Having someone come up to you after a show to tell you that your stuff was great or that it was shit means so much more to me right now than having someone write about it on a website, simply because there's so much music out there (not that having stuff written about me or Mike isn't cool!). It's actually pretty rare that anyone is impressed with a band enough to go up to them and tell them what they thought, so the fact that it happens at all means that at least the music had some sort of effect on people!

And reviews nowadays are really just reference bombs because it's so hard to get someone's opinion of music without having them reference other bands. That's just how it goes now. It's not that anyone's lazy -- it's just that people have seriously developed a vocabulary of music critique that relies on comparison to other music!

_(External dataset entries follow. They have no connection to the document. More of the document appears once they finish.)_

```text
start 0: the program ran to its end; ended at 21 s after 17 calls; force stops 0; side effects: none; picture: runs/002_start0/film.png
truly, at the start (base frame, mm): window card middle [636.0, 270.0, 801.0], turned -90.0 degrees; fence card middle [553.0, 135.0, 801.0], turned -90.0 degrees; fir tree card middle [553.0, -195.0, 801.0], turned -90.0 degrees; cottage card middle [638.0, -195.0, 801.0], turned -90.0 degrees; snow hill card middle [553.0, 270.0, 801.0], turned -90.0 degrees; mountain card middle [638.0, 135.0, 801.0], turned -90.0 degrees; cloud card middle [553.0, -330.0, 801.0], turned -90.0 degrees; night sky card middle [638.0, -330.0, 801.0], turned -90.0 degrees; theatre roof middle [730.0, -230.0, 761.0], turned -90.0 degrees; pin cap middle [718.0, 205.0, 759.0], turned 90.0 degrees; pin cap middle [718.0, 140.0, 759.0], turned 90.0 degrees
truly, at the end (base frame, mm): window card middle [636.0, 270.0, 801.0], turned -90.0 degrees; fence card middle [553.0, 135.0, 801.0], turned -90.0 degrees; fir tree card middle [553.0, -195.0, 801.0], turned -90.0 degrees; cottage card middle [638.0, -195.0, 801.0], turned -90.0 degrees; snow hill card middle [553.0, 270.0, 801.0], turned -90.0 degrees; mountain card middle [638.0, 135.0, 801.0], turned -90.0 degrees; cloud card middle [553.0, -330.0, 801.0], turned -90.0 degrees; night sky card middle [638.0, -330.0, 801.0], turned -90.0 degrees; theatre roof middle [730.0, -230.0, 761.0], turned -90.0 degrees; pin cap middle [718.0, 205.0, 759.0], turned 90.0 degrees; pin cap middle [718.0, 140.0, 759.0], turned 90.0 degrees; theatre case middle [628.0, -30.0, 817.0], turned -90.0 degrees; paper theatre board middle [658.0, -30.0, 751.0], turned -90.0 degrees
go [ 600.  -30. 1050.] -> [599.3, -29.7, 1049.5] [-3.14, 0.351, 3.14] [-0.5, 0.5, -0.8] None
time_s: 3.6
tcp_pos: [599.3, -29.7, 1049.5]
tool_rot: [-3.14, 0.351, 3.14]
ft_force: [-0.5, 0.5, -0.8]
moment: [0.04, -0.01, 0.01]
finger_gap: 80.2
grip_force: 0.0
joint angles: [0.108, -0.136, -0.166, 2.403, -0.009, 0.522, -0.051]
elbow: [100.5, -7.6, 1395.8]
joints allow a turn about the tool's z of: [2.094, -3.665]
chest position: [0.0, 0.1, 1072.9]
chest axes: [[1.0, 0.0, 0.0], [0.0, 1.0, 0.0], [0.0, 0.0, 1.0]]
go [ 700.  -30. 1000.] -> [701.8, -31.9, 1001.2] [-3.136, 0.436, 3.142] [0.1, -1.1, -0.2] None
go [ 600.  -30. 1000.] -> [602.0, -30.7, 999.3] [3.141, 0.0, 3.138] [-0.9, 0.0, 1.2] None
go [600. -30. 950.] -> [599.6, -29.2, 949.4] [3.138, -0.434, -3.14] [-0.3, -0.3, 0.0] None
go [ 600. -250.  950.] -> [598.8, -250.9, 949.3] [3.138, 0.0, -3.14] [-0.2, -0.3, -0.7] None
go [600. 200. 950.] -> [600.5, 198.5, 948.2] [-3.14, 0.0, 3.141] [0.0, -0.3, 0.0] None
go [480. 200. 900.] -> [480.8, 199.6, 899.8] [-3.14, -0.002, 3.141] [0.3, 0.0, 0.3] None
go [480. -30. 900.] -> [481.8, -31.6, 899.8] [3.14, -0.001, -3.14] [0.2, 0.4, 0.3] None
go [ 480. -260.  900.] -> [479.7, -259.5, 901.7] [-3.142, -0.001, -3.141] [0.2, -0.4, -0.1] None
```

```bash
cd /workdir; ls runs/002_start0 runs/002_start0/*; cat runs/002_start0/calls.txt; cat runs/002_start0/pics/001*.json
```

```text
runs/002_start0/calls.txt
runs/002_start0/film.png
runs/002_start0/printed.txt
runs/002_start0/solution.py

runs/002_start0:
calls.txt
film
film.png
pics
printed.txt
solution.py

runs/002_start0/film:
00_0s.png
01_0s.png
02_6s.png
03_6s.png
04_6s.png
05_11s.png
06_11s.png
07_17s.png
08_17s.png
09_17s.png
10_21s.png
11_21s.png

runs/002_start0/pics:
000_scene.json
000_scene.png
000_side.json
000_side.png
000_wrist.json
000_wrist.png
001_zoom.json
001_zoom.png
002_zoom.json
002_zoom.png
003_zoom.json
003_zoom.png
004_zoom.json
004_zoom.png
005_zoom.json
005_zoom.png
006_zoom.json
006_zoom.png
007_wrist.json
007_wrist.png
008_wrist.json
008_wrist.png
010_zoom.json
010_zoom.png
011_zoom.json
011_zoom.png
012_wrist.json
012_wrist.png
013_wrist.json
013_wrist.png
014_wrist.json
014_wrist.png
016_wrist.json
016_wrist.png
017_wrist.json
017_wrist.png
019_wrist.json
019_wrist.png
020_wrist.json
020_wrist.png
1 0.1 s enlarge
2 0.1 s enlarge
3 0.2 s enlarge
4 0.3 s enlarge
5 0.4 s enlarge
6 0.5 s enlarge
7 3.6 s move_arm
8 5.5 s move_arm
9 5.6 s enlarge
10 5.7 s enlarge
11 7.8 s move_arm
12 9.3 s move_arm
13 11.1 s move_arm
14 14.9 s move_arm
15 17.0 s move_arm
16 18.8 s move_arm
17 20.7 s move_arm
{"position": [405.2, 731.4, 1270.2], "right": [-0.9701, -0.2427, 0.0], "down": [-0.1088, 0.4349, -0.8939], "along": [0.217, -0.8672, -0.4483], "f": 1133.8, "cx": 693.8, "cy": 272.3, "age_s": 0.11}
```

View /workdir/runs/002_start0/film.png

EDIT: It seems that lots of reviews and coverage on the internet is really just right place, right time. As an example -- a local band named TV Girl got coverage on Pitchfork for sampling a song and playing some drums over it and singing. They've played all of 4 shows around here and have like 2 EPS with 4 tracks each, whereas my friend's band Jamuel Saxon has been playing shows in San Diego for 3 years and have only recently won nominations/awards for electronic music locally. The internet is really fickle, and it kind of reinforces my opinion that local pull is a lot more important than internet recognition, especially considering that internet recognition these days is really just getting a link put on a blog.

Last edited by spacetownsavior (Nov 4, 2011 8:40 pm)

Offline
Brighton | Portsmouth | UK

if you want an ego boost I don't mind lending a hand thar, hyperbole is one thing I'm good at

Offline

Actually, spacetown has a point. It's rare that people come to you and tell you that your music is good.
Still, did it happen after you released your latest release? At least, I've done it, it's great no?